Perhaps Green’s key experience in Thrust SSC was what he described as “hitting a wall” as the vehicle reached its 763mph maximum speed. The engineers named the phenomenon ‘spray friction’. As Thrust SSC accelerated, a huge shock wave was created that ‘exploded’ the surface of the desert under the vehicle. The resultant plume of debris caused huge drag, preventing it from gaining more speed.
It is why the 13.5-metre-long Bloodhound is a svelte machine with a relatively small footprint, outboard rear wheels and an upright rear end. This design should prevent the car from sucking up the desert and ejecting the debris in its wake.
That can only be a good thing, because Green needs as little to worry about as possible. Once the jet engine gets him up to around 350mph, Green will light up the rocket, which should run Bloodhound to 1000mph in just20 seconds. Then he has to slow back to a standstill without losing control or running out of track.
Green has designed the cockpit’s layout himself. The days of radial dials are long gone, with Green opting instead for a pair of flat-panel displays. In basic terms, he says, “the right-hand panel deals with power and acceleration and the left-hand panel with stopping”.
The right-hand readouts include information on fuel loads, tank pressures, the state of the Jaguar V8-powered pump used to drive hydrogen peroxide into the rocket booster, and oil temperatures. “Visually,” he says, “the view is right to left.”

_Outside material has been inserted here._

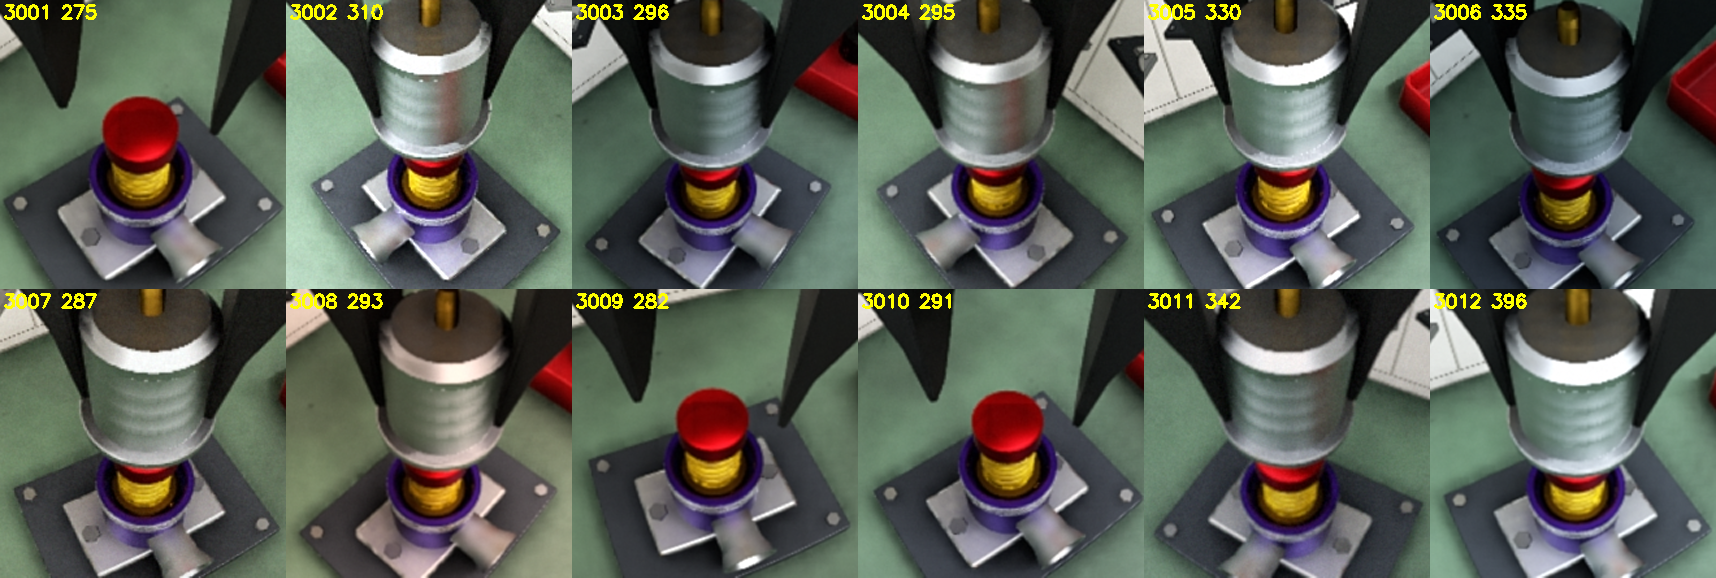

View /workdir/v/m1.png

The left-hand readout covers the braking system in all three of its forms: air brakes, parachute and wheel braking. The central display – which Green thinks he will be looking at for 90 per cent of his high-speed run – is a dial, but that makes it easy to read off the Bloodhound’s speed and Mach number.
If you look closely, you can see a small triangle on the edge of the central dial. This moves around in real time, helping Green to calculate when the parachute can be safely deployed. This is at around 600mph, after the air brakes (800mph), but before the wheel brakes (200mph).

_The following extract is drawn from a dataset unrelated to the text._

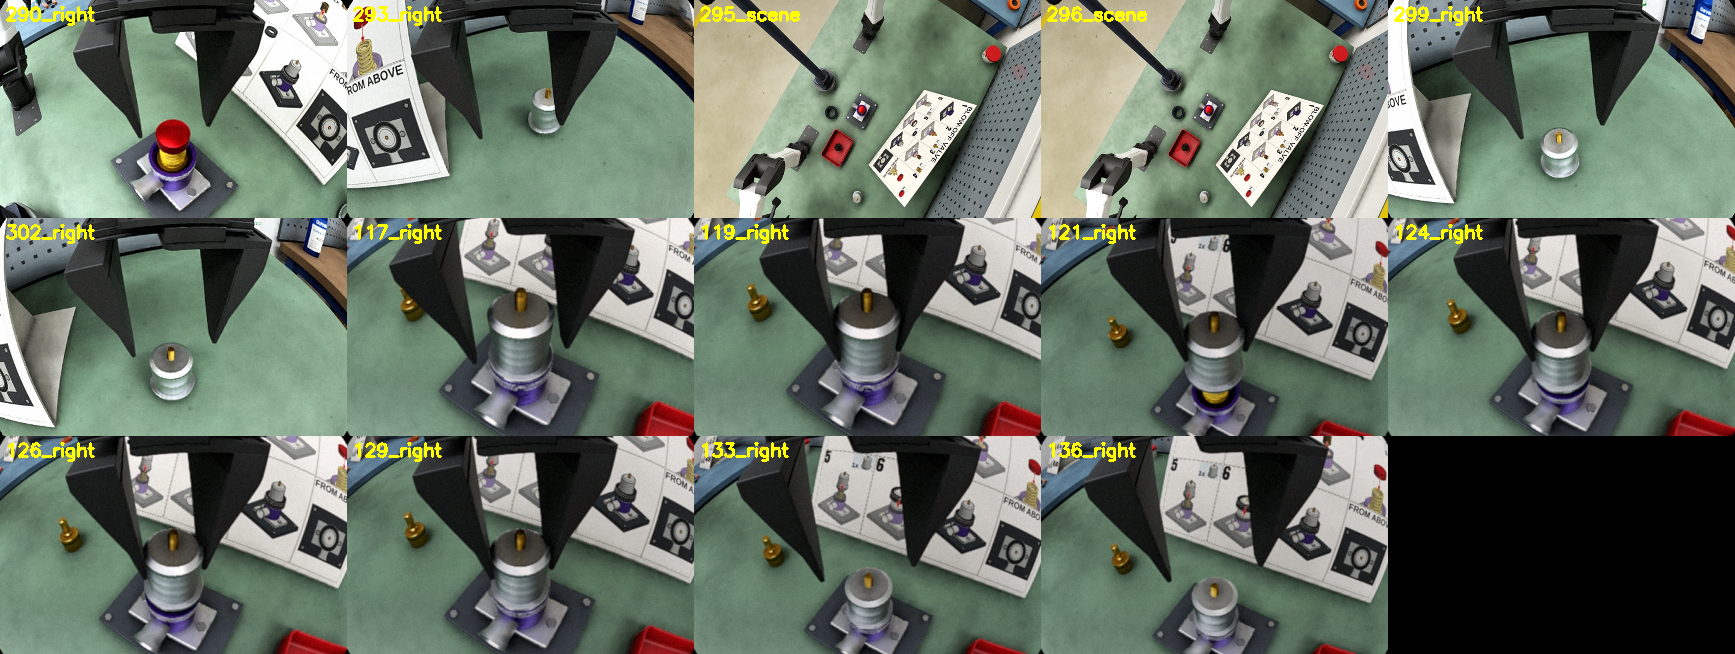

And the two big, rather traditional-looking Rolex dials? They’re not just branded jewellery, says Green. The one on the left is a GPS-governed speedo, which has its own power supply. Should the cockpit lose power and the other instruments die, he will be able to use the Rolex – combined with his huge command of mathematics – to calculate his complex deceleration routine.
The next step is a test-firing of Bloodhound’s rocket, in Norway. Green, meanwhile, is focusing on his own preparations, which involves taking to the skies in an aeroplane.
It’s the only way he can simulate the g-forces he’ll experience when he gets up to speed in South Africa.